Too quiet, iAm thought. And the brightly lit place smelled like bleach instead of basil.
“Thank you, chef. Do you want me to stew the tomatoes before I leave?”
“It’s late. Go home. Good service tonight.”
Antonio wiped his face off with a blue-and-white dish towel. “Thanks to you, chef.”
“Lock up for me?”
“Anything you want.”
With a nod, iAm left the kitchen and cut through the tiled delivery hall to the back exit. Outside, two of his waiters were loitering around their cars and smoking, their tuxedo jackets off, their red bow ties loose and hanging from their open collars.
“Chef,” one of them said, straightening.
The other immediately came to attention. “Chef.”
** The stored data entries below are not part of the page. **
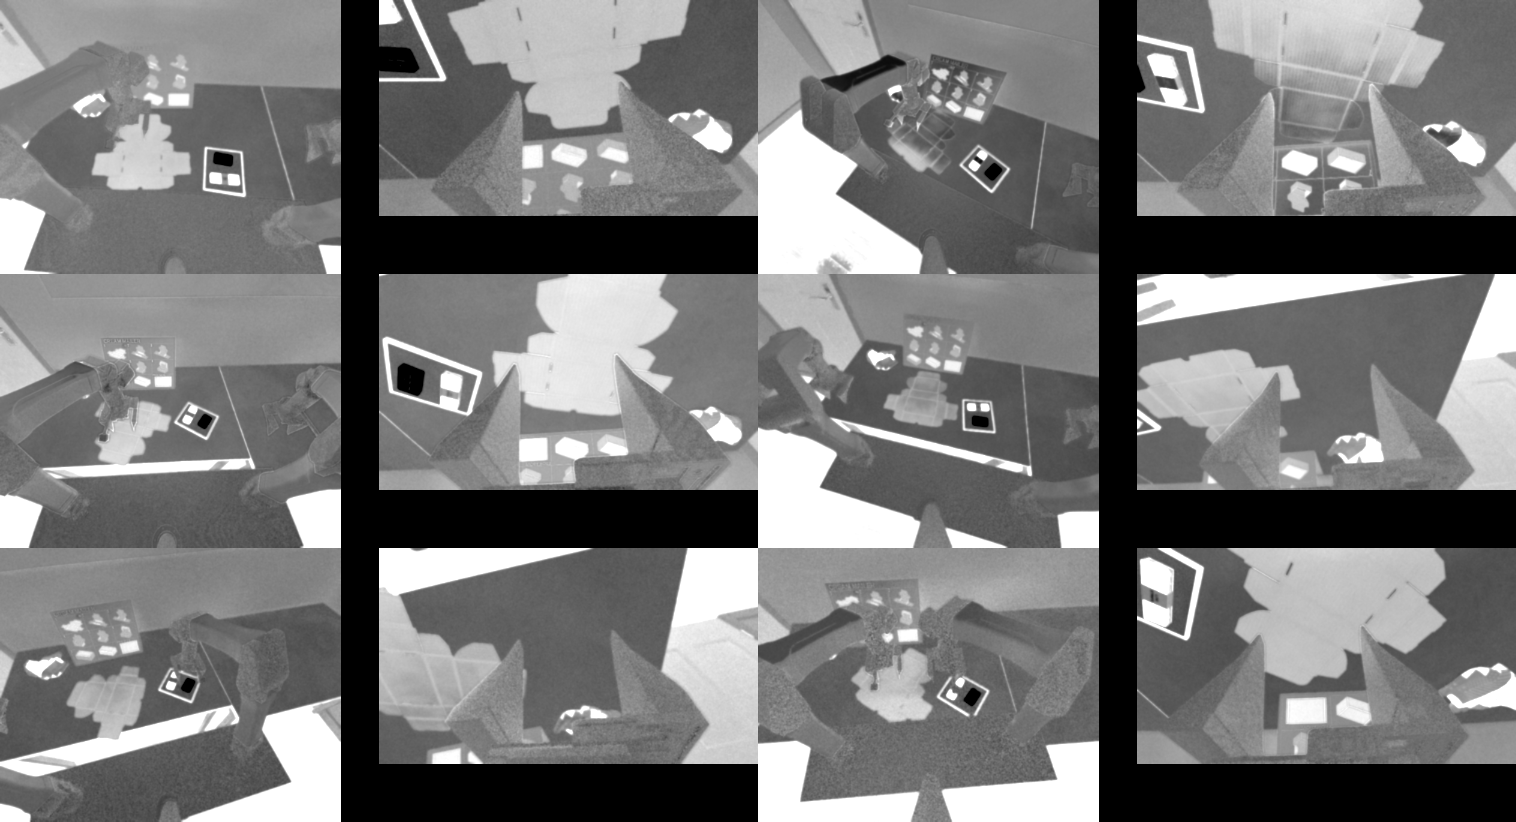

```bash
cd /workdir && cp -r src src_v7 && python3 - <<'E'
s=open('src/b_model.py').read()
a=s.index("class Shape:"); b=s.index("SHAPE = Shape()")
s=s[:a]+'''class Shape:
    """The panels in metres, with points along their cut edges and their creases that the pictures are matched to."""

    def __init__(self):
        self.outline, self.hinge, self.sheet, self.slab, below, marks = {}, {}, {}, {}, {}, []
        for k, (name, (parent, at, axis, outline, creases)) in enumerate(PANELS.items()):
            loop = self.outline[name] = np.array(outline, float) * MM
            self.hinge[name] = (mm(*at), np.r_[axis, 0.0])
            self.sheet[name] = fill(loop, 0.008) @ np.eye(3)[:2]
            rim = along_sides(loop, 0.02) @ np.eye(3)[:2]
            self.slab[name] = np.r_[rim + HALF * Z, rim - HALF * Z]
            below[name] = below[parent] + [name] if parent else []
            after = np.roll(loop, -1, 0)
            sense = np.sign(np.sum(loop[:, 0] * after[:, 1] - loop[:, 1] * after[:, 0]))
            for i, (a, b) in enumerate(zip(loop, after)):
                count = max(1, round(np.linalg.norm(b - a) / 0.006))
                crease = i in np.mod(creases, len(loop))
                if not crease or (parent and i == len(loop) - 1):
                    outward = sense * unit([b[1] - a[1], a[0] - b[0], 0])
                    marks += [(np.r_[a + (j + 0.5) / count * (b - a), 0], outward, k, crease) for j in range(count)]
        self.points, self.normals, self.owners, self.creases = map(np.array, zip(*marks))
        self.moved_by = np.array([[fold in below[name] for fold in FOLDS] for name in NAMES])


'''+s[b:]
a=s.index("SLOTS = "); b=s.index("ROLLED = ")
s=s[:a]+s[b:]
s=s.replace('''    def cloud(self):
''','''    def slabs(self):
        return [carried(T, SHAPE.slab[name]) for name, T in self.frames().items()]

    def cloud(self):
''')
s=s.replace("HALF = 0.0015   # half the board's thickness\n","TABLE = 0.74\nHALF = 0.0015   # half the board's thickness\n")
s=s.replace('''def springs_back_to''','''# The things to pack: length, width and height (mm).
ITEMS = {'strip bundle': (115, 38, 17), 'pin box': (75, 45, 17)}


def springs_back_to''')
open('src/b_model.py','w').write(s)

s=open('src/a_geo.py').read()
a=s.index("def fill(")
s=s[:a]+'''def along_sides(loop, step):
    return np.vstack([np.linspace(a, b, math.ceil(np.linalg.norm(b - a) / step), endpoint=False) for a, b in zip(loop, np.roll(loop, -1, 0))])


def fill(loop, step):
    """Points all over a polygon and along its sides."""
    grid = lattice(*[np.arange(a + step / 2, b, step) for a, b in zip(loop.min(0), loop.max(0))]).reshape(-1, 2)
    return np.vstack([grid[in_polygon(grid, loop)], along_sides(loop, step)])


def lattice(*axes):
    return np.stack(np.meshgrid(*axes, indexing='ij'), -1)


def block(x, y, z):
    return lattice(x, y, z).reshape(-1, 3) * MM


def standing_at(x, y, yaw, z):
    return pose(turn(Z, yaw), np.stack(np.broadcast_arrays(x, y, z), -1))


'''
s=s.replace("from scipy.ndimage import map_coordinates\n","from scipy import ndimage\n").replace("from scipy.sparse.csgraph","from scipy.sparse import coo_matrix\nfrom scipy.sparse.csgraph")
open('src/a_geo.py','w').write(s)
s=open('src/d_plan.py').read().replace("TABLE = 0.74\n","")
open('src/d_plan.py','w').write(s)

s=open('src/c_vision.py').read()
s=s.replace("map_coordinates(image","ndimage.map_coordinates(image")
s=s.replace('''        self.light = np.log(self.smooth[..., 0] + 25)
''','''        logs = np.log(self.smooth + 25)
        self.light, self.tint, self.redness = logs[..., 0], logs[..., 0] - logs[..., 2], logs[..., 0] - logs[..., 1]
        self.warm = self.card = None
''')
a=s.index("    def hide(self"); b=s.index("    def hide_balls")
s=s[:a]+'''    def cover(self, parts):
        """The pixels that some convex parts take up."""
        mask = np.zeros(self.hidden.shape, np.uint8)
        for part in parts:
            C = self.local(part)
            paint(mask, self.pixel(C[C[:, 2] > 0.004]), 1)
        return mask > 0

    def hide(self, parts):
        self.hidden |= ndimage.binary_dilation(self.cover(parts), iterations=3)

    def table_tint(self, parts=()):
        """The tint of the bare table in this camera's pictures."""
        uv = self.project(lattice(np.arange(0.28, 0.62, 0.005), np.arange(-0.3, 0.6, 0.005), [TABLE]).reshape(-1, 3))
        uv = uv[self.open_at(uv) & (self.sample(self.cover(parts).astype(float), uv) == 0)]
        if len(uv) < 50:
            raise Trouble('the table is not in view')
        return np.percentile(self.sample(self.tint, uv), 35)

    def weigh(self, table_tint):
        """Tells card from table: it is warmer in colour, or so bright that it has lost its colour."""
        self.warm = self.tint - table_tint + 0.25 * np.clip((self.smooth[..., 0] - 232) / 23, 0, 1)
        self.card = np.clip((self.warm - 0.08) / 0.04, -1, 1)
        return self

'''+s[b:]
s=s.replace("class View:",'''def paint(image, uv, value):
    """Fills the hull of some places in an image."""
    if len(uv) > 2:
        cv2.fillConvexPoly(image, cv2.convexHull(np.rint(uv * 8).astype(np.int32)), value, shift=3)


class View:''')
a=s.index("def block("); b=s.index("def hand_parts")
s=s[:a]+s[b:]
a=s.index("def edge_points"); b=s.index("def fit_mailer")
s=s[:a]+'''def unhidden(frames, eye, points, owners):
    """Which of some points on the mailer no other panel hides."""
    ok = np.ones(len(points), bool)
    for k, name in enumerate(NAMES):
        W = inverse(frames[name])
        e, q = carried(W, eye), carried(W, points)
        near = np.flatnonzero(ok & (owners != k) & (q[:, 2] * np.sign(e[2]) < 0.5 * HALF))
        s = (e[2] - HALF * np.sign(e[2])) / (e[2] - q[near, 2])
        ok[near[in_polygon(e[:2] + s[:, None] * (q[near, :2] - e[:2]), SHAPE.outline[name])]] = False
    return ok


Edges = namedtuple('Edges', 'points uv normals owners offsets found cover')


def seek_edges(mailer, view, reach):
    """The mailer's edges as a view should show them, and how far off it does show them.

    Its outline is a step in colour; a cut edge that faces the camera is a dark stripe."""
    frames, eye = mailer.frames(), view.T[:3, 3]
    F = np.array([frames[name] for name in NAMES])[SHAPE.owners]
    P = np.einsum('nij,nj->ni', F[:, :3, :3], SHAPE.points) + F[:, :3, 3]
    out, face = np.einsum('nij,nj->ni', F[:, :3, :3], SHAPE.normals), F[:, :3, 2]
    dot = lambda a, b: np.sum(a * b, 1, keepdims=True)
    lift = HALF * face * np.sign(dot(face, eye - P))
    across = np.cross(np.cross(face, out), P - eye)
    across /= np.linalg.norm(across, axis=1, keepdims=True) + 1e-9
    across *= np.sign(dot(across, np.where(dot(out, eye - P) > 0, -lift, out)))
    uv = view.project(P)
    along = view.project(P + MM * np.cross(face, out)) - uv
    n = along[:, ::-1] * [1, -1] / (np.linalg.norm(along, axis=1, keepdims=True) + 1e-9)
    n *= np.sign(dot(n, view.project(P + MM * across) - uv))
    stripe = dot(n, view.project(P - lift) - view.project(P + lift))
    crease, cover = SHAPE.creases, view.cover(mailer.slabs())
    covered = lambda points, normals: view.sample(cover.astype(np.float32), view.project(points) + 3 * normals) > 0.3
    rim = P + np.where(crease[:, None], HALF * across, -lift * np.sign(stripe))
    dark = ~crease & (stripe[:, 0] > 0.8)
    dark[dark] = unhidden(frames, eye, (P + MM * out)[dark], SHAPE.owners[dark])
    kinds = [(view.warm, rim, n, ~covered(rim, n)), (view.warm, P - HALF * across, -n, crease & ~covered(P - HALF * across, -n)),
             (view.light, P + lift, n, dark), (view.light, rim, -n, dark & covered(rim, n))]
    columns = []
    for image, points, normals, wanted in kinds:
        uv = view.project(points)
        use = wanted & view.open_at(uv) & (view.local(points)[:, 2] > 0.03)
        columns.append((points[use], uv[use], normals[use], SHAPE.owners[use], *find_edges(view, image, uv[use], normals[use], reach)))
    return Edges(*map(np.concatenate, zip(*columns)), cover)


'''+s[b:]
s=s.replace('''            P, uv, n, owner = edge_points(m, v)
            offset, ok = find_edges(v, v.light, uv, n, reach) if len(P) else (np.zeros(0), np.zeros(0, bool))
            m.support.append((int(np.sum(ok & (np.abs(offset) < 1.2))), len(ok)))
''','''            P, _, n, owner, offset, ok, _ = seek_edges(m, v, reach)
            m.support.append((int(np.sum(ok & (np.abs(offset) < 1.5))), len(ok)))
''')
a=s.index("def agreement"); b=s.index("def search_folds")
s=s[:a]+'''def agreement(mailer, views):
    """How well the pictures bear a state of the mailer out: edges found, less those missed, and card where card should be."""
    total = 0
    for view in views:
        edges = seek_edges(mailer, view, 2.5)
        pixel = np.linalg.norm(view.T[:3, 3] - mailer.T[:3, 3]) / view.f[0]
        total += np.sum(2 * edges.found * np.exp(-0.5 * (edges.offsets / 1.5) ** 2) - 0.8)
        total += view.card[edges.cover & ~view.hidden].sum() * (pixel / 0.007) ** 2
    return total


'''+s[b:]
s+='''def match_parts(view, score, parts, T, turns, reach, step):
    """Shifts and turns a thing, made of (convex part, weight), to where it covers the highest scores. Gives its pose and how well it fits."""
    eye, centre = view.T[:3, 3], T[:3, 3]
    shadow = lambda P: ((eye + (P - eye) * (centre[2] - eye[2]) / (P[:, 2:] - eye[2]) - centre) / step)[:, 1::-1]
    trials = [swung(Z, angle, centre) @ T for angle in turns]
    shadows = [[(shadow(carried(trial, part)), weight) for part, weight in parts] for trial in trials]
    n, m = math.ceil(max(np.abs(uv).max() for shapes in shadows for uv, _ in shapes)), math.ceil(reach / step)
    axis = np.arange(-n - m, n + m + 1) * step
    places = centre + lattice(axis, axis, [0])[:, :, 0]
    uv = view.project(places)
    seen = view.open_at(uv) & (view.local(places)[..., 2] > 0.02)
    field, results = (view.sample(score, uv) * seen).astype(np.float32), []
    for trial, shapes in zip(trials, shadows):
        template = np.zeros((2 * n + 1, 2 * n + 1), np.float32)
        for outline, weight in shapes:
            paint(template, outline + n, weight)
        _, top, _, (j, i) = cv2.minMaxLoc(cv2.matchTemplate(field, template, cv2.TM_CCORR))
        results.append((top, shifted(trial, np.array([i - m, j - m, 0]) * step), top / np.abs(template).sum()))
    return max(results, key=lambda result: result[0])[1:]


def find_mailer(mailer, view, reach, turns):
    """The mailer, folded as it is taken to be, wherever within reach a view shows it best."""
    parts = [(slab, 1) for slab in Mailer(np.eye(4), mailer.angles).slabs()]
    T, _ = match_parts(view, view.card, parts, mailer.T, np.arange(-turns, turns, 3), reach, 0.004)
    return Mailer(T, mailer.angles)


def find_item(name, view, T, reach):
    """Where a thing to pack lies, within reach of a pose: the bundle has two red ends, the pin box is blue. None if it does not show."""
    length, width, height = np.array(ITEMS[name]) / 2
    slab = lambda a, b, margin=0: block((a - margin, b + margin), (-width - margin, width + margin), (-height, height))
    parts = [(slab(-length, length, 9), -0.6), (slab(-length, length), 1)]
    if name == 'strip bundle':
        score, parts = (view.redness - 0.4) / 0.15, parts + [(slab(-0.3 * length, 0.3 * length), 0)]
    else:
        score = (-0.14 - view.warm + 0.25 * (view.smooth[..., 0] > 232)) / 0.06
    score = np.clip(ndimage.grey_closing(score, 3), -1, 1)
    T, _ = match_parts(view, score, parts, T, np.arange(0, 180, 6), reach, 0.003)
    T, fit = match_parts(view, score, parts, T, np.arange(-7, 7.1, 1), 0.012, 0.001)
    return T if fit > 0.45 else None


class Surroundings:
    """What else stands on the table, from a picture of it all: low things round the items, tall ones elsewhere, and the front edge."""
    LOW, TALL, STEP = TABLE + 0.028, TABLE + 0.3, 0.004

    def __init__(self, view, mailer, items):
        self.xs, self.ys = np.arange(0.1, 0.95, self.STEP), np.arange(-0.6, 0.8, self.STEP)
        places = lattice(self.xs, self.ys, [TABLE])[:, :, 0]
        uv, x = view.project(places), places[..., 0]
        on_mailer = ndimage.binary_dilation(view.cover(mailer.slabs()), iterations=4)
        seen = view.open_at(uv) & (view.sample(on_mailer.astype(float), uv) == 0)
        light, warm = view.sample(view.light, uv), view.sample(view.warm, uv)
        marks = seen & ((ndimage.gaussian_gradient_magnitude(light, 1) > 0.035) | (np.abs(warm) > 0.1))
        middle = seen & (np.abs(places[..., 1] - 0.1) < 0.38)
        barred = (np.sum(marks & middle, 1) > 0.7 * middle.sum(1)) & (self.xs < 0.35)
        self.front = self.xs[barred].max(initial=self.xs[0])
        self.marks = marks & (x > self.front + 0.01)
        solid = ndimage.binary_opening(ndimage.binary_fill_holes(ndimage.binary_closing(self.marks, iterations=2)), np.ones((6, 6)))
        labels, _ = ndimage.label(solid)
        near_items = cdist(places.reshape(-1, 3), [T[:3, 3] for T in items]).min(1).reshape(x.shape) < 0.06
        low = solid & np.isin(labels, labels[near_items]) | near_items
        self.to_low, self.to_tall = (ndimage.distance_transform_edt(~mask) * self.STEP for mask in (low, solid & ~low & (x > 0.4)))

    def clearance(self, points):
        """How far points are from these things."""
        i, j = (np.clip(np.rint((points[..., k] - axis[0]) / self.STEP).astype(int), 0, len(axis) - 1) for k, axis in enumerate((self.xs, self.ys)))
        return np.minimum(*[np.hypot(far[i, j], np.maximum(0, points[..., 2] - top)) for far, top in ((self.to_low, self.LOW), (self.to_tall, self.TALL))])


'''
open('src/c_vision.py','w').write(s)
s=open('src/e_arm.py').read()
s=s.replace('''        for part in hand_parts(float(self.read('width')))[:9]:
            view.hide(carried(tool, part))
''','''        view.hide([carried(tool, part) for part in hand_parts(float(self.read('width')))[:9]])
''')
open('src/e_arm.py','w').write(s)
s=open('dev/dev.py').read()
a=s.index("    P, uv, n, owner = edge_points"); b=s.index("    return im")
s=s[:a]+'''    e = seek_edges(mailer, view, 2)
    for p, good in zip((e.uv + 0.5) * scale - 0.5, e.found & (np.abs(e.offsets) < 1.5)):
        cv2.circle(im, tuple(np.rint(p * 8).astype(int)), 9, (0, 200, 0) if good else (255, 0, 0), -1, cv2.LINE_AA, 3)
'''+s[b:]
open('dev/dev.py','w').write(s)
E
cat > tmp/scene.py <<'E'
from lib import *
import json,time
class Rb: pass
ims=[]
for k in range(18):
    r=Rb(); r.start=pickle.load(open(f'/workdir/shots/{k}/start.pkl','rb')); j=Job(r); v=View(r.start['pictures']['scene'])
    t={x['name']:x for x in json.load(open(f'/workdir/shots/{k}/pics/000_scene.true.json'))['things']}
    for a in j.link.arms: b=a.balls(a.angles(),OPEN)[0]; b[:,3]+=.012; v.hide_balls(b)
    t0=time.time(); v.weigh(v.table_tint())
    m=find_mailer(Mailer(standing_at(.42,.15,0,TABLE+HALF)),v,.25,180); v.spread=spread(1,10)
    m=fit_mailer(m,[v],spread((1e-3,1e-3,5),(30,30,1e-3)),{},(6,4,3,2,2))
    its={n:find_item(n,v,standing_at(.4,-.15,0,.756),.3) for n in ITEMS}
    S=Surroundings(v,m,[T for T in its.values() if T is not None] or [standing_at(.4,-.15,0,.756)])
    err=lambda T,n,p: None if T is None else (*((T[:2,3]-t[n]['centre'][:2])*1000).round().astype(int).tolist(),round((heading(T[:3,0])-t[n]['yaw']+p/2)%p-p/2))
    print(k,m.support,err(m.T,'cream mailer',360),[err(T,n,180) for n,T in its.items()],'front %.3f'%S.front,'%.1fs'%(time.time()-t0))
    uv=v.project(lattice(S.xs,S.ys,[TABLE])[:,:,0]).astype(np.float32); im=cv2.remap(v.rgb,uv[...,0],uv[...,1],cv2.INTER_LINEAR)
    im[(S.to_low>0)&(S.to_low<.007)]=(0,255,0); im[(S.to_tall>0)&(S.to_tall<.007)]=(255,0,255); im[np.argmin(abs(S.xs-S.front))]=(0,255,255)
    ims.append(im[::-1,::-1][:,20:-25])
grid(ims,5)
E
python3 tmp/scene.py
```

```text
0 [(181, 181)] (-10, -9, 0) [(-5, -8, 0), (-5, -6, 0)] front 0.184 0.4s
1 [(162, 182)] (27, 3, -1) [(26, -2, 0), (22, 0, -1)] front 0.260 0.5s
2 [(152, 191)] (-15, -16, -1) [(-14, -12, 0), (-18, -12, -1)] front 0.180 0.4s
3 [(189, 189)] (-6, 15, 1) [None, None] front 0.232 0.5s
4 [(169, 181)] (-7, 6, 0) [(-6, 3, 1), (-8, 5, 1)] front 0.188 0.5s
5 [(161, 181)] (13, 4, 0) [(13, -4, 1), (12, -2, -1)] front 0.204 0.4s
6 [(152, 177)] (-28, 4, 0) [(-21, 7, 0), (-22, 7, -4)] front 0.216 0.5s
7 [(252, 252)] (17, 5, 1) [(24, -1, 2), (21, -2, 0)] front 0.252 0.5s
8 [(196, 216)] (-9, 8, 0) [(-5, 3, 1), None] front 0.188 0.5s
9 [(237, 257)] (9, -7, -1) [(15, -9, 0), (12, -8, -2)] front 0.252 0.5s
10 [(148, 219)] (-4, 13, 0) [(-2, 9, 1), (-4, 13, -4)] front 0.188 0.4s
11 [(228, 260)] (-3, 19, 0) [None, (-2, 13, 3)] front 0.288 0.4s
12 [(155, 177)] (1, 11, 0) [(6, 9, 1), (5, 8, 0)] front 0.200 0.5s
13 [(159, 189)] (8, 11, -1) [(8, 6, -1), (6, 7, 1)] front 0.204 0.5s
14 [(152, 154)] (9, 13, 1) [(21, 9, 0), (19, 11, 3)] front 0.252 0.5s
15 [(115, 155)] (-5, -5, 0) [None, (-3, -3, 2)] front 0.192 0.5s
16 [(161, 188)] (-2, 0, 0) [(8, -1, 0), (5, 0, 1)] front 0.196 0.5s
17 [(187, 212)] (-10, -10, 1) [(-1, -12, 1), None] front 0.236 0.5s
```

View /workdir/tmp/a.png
Technically, he was more boss than chef here at Sal’s, but he did do a lot of the cooking and recipe R & D himself, and the staff respected him for it. Hadn’t always been that way. When he’d first stepped in to take over the Caldwell institution, he had not exactly been welcomed. Everyone from the waiters to the chefs to the busboys had assumed he was an African-American, and the deep pride and tradition of Italian ownership, cooking, and culture would have worked against anyone who didn’t have Sicilian blood in his veins.
As a Shadow, he understood the deal better than they knew. His people didn’t want anything to do with vampires or symphaths—and certainly never those rats-without-tails humans. And Sal’s was one of the most famous restaurants in Caldwell, not just a throwback to the Rat Pack era of the fifties, but a place that had actually served the Chairman of the Board and his slick boys. With its flocked wallpaper, hostess stand, and formal everything, it was Sardi’s north—and had always been owned and managed by Italians.
Over a year into his ownership, though, everything was all good. He had proved himself to everyone from the customers to the staff to the suppliers, not just stepping into Salvatore Guidette III’s shoes, but filling them. Now? He was treated with respect that bordered on worship.
Wonder what they’d think of him if they knew he wasn’t from Africa, he did not identify as American—and more to the point, he wasn’t even human.
A Shadow was in their midst.
“I’ll see you tomorrow,” he told the two men.
“Yes, chef.”
“’Night, chef.”
iAm nodded at them and strode around the far corner. As soon as he was out of sight, he closed his eyes, concentrated, and dematerialized.
When he re-formed, it was on the eighteenth floor of the Commodore, on the terrace of the condo he owned with his brother. The glass slider was wide-open, the long white drapes billowing in and out of the dark interior like ghosts trying and failing to escape. There had been two possible destinations for him: here or shAdoWs, and he’d picked their bachelor pad because of what was waiting inside.
There was news from the s’Hisbe, and all things considered? iAm would rather be the messenger to Trez than the male they’d sent.
Putting his hand into his coat, he found the butt of his gun and stepped inside. “Where are you.”
“Over here,” came the deep, quiet response.
iAm pivoted to the left, toward the white leather couch that was against the far wall. His keen eyes adjusted in a heartbeat, and the enormous black shape of the Queen’s executioner came into focus.
iAm frowned. “What’s wrong?”
The sound of ice cubes in a club glass twinkled across the silence. “Where’s your brother?”
“It’s opening night at the club. He’s busy.”
“He needs to answer his phone,” s’Ex said roughly.
“Has the Queen given birth?”
“Yes. She has.”
Long silence. With nothing but the sound of those ice cubes to break it up.
iAm inhaled and caught the scent of bourbon—as well as an acrid sadness that was so great, he released his hold on his gun.
“s’Ex?”
The executioner burst up from the sofa and strode over to the bar, his robes swirling after him like shadows thrown in a great wind.
“Care to join me?” the male asked as he poured more into his glass.
“Depends. What’s your news and how does it affect my twin?”
“You’re going to need a drink.”
Right. Great. Without further comment, iAm walked over and joined s’Ex at the bar. It didn’t matter what went into which glass, whether there were ice cubes, if there was a splash of tonic. He drank what turned out to be vodka down and poured some more.
“So it wasn’t the next Queen,” he said. “The young that was born.”
“No.” s’Ex went back over to the couch. “They killed it.”